Une ventilation sous-estimée

Tant Nicolas St-Pierre que Vincent Hervet soulignent l’importance de mesurer fréquemment la température de même que le taux d’humidité des grains entreposés dans le silo, et par le fait même, de ne pas sous-estimer le rôle crucial de la ventilation.  « Quand le grain est assez sec et assez froid, il y a peu de problèmes d’insectes. Et quand la température descend sous les 18 °C, ils ne peuvent plus se reproduire, sauf que ça peut prendre des mois pour refroidir le centre [d’un silo] si on ne ventile pas », mentionne M. Hervet.

Sans ventilation, il indique qu’en hiver, l’air près des parois du silo se refroidit, descend et remonte par le centre. Ce phénomène de convection augmente le taux d’humidité des grains secs situés au centre et surtout dans le haut du silo. « C’est là que les insectes commencent et se propagent », souligne-t-il. Au printemps, le phénomène de convection est inverse, l’air chaud descend par le centre.

Le blé et l’orge sont plus propices aux problèmes d’insectes que les oléagineux comme le canola, précise le chercheur. Des espèces d’insectes mangent la moisissure; d’autres, le germe du grain. Dans ce cas, le grain n’est plus fertile et utile pour les producteurs qui veulent le ressemer. La qualité peut diminuer. Le danger demeure aussi de voir les insectes se retrouver dans le produit final, la farine par exemple, stipule Vincent Hervet.

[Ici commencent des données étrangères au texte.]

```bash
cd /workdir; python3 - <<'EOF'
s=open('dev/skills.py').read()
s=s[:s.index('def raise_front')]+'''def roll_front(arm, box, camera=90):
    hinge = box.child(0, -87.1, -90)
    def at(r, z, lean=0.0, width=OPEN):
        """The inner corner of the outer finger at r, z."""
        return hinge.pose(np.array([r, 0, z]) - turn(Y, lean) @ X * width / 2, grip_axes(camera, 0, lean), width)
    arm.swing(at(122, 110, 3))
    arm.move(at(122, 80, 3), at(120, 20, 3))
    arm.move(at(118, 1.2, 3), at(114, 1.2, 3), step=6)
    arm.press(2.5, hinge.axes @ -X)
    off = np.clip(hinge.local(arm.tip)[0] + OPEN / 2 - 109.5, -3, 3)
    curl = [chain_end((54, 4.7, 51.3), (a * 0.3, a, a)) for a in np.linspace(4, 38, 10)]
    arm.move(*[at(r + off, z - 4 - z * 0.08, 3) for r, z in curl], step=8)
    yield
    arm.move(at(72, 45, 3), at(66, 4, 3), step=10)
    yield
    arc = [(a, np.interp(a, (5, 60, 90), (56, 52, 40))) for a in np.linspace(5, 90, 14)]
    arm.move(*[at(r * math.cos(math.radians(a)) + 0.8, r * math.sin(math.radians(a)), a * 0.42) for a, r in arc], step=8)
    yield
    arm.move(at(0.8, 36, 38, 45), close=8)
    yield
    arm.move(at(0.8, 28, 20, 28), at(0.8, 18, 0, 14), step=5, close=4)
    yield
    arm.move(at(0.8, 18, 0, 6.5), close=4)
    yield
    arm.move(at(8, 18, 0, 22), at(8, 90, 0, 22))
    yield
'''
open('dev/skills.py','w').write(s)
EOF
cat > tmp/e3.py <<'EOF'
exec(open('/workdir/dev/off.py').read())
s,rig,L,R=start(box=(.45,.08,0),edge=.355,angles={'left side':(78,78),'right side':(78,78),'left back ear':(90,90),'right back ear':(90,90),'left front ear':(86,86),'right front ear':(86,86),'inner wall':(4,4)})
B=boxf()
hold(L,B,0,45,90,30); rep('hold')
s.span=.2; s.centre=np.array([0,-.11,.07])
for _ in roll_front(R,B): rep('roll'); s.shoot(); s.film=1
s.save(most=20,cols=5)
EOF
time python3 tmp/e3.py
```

Au-delà de la ventilation, une fois un silo contaminé par les insectes, il recommande de le transvider, car l’action des vis à grains ou des aspirateurs à grains tue plusieurs insectes et homogénéise le taux d’humidité. Il importe dans certains cas de désinfecter les silos une fois vides.

En prévention, il conseille de toujours nettoyer les abords des silos et les équipements pour éviter que du grain y traîne, ce qui attire les insectes, qui peuvent voler et se retrouver à l’intérieur les silos.


Des milliers de dollars en jeu

Nicolas St-Pierre, enseignant au Collège d’Alma, fait valoir que les prix à la hausse des grains incitent des producteurs à entreposer plus longtemps leurs grains cette année. Il conseille de vérifier fréquemment la température et le taux d’humidité des grains et d’ajuster les séquences de ventilation en conséquence, même dans les silos équipés de systèmes de ventilation automatisés. Il donne l’exemple d’un producteur québécois qui a perdu des milliers de dollars après que 440 tonnes de maïs se sont mises à chauffer dans un silo.